Bordados, trançados e tapeçarias estão muito presentes na bienal. Instalada na entrada do Arsenale, Takapau (2022), uma rede de tiras de poliéster e aço trançada pelas artistas maori do coletivo Mataaho, anuncia ao público que a produção contemporânea do Sul global se dirige por técnicas tradicionais e pela artesania, embora se renda ocasionalmente ao velho óleo sobre tela do colonizador. Ao enfatizar a conexão do autoreferente com saberes tradicionais, o recorte curatorial reforça esterótipos, sugerindo que o autorreferente ignora, despreza ou resiste a novas tecnologias. Chama atenção a escassez de videoinstalações, obras digitais, multissensoriais ou que fazem uso de inteligência artificial.
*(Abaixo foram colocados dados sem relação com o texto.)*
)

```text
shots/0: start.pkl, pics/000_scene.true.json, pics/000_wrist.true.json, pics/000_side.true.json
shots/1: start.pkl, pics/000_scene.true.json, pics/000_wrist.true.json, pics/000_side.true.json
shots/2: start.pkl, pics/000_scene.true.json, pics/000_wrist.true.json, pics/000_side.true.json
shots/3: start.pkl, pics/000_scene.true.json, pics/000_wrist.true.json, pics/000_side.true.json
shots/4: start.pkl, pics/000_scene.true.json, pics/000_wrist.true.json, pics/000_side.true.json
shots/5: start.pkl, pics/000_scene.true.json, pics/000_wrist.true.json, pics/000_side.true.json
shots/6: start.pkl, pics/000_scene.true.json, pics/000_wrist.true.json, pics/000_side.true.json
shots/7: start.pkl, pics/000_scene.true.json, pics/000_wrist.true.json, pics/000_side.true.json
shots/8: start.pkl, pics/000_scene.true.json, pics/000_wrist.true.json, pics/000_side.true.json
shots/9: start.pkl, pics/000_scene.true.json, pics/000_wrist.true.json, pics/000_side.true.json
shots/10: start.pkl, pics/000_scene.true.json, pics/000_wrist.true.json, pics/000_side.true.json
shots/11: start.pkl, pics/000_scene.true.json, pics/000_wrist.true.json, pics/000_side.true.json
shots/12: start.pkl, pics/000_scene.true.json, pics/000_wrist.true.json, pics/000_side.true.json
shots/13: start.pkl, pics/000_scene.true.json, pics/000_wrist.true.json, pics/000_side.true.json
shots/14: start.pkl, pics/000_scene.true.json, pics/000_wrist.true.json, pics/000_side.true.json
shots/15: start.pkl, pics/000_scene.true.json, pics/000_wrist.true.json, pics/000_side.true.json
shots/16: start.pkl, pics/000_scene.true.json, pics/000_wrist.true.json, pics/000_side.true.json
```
Será que os “estrangeiros” do Sul só se expressam pelos meios artísticos de suas culturas originárias? Ou será que não existe tecnologia nessa região do mundo?

Há obras interessantes? Certamente que há. Uma delas é um vídeo, um dos poucos exibidos na bienal. We were here: history of black africans in renaissance Europe (2024), do afro-italiano Fred Kuwornu, aborda a relação referente-referido numa chave histórica e artística. Em 53 minutos, o vídeo comunica o que a exposição como um todo evita afirmar: que “estrangeiro” é o outro que exploro, subjugo, oculto, extermino e assimilo.

O melhor na 60ª Bienal de Veneza não está nos pavilhões centrais, e sim nas representações nacionais. Como de praxe, alguns países adotam o tema da exposição principal, outros não. Nesta edição, os países colonizadores com pretensões imperialistas abraçaram o mote “estrangeiros em todos os lugares” e o trataram com a objetividade dos que impõem as regras do jogo ao resto do mundo. Nada é mais objetivo do que reconhecer o passado predador e declarar a superação dele na convocação do estrangeiro como seu representante. É o que se vê no solo do ganense-britânico John Akonfrah no pavilhão da Grã-Bretanha e no de Jeffrey Gibson, artista queer do povo cherokee, no pavilhão dos Estados Unidos.

Em sua representação nacional, o Brasil abraça o mote da bienal e mostra obras de Glicéria Tupinambá na curadoria de Denilson Baniwa, Arissana Pataxó e Gustavo Caboco, todos indígenas. Eles vêm de povos diferentes, mas apresentam a mesma (triste) realidade: ser estrangeiro em sua própria terra.